My first show, attended with my friends Rob Greenbaum, Scott Erb, Jimmy Barberine, and the legendary Steve "Toad" Ward was the infamous Jethro Tull/U.K. show from the epic "Storm Watch" tour of 1978. The tour was made infamous by the fact that the day before "Tull" was supposed to play the Coliseum, Ian Anderson, famed "Tull" front-man, was hit in the eye by the thorn of a wayward rose. (Snot running down his nose...indeed!) However, the man who could blow a flute melodically on one leg returned no worse for wear, (Other than his scratched cornea) and put on a hell of a show. In one of those, "This would never happen today moments", we attended this concert at the tender age of 14, fall of our freshman year in High School. I wonder how many parents today would let their 14 year olds go to a concert 30 minutes away to see a "Progressive Rock" show on a school night, no less?no less?

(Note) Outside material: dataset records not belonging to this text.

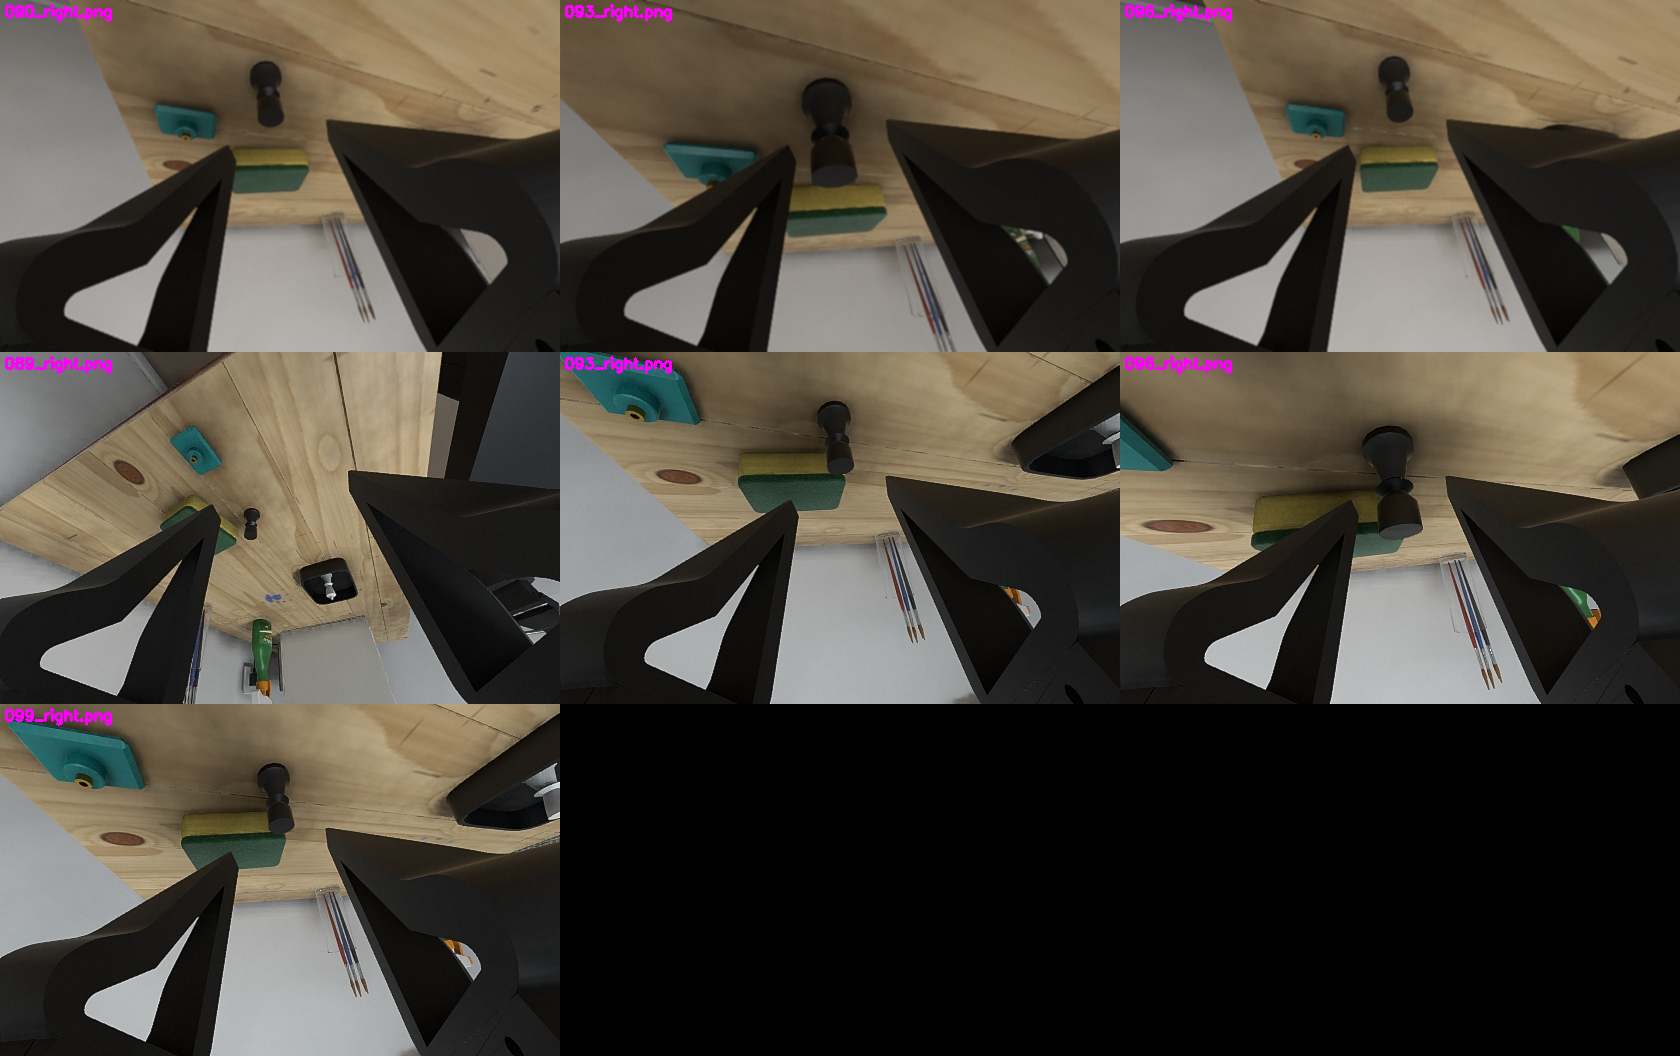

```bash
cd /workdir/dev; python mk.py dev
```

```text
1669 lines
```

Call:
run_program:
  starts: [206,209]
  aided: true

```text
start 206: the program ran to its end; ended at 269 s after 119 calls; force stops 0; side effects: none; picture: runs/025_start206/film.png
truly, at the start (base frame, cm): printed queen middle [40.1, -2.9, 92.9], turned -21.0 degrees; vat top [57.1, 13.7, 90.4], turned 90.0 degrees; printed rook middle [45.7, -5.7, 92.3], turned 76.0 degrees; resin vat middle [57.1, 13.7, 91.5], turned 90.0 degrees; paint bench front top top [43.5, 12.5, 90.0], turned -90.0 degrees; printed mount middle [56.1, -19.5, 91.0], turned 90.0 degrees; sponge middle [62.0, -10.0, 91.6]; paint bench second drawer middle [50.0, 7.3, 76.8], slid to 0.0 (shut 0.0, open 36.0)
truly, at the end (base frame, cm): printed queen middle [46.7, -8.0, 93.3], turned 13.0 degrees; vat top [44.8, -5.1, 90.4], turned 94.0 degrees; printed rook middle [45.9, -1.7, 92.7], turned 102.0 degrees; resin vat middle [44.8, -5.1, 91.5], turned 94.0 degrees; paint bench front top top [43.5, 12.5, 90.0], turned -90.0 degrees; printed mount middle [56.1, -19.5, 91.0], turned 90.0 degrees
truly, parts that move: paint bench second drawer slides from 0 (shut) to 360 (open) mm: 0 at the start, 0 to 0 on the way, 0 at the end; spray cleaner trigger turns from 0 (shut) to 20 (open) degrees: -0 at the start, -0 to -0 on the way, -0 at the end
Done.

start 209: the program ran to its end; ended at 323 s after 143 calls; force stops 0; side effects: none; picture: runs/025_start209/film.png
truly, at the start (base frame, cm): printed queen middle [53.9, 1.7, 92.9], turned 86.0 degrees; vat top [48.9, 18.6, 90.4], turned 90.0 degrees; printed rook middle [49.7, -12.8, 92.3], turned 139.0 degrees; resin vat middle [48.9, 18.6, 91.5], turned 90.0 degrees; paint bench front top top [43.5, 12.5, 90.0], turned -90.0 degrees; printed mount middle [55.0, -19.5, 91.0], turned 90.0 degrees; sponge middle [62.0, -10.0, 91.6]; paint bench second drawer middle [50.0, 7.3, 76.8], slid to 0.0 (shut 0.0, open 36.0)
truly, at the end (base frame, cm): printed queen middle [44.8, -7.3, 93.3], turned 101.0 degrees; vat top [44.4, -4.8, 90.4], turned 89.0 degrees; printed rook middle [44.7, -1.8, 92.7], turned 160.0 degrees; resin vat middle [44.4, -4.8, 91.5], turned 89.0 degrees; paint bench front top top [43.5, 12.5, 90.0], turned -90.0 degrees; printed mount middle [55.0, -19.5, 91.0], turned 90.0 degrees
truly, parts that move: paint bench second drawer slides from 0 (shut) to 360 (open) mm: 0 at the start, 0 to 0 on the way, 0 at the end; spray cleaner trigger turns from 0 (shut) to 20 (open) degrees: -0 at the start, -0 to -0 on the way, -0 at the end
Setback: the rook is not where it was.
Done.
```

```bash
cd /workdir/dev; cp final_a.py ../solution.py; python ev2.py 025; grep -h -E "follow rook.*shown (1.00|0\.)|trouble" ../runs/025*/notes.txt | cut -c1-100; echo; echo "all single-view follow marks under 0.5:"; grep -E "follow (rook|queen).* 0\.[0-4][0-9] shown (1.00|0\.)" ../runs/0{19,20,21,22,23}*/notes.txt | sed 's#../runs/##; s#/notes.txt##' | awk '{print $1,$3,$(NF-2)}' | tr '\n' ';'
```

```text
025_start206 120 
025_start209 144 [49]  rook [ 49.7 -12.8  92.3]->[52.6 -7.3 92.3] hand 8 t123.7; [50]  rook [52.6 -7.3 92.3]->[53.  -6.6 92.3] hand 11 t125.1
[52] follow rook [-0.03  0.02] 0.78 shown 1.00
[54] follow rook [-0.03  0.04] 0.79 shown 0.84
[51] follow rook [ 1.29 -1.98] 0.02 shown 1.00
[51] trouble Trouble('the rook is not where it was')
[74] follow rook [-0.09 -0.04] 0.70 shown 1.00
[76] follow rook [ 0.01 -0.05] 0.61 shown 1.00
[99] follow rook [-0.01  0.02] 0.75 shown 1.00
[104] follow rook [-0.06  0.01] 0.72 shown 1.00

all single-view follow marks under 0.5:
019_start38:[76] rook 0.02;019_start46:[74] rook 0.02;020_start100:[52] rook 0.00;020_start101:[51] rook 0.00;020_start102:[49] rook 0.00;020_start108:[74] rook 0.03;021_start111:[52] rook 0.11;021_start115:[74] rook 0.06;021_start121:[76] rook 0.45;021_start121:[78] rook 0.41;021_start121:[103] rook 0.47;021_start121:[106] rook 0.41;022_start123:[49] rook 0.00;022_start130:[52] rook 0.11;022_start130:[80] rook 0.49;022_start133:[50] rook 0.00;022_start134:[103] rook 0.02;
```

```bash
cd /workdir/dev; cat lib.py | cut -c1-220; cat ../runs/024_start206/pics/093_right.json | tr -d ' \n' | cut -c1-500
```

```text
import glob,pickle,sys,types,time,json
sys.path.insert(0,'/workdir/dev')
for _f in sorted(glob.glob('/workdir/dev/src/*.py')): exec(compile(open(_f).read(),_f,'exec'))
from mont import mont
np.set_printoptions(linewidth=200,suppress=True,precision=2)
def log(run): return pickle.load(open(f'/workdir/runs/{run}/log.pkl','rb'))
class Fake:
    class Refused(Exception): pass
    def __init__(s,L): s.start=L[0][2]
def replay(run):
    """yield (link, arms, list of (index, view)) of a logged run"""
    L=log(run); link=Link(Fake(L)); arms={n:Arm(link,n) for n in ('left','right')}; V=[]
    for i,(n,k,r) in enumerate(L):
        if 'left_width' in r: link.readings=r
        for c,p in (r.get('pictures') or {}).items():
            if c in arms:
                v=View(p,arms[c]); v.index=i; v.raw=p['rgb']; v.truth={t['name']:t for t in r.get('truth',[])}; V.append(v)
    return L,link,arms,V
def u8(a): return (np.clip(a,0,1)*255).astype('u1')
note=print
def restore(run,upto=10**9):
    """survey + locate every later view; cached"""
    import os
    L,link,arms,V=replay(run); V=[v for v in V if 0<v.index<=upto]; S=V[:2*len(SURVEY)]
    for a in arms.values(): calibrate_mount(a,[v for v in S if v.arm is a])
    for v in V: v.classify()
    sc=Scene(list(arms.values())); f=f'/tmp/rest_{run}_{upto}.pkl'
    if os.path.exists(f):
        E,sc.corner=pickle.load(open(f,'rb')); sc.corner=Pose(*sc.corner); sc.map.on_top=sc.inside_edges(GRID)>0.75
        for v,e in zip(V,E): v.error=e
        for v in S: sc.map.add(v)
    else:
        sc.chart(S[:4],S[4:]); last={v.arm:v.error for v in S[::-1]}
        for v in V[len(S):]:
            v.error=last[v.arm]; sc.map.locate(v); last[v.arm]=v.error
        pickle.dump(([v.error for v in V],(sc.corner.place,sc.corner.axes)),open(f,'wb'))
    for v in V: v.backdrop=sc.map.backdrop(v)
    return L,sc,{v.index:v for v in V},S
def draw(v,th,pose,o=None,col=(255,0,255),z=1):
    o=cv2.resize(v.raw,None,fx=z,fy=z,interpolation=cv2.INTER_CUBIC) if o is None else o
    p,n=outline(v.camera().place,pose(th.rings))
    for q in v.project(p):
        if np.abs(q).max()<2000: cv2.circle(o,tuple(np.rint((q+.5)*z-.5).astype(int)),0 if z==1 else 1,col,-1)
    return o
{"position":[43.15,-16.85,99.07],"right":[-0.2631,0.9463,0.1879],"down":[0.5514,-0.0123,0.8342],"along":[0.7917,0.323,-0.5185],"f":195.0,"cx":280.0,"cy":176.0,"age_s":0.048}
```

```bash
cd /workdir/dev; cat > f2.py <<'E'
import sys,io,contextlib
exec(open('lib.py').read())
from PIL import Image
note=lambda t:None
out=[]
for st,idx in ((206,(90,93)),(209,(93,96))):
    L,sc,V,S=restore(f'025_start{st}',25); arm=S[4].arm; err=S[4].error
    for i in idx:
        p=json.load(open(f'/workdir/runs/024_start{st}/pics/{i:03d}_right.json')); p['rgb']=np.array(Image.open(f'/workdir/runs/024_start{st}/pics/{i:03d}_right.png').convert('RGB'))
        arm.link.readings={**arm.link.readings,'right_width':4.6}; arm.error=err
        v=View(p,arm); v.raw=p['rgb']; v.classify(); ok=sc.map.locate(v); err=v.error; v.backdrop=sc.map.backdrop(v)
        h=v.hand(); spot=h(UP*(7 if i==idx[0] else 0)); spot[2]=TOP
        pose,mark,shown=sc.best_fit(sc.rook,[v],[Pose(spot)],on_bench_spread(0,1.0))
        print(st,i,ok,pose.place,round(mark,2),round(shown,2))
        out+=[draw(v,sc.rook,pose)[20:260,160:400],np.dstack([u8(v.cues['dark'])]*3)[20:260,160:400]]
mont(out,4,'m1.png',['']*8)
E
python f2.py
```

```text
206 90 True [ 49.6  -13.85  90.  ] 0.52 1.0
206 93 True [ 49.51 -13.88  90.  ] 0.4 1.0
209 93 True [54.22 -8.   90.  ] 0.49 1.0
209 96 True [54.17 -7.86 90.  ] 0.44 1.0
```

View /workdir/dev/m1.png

I was lucky, I was one of those guys who had a cool older brother, my brother David, and he drove us to the show. (I won't say exactly why he was cool, but trust me) He dropped us off near the parking lot, and may have even stopped the car while we got out, but who can say. The tickets were all of $15, but we were seeing the immortal Jethro Tull! (And the less than legendary "U.K.", whose front man, John Wetton would go on to be the lead singer of "Asia" and their drummer Terry Bosio who played for Frank Zappa and "Missing Persons" and their keyboardist and electric violinist, whose name escapes me, but I think I saw him painting the TappenZee Bridge recently) The first thing I remember doing was looking to buy a concert T-shirt, like all the cool kids had in school.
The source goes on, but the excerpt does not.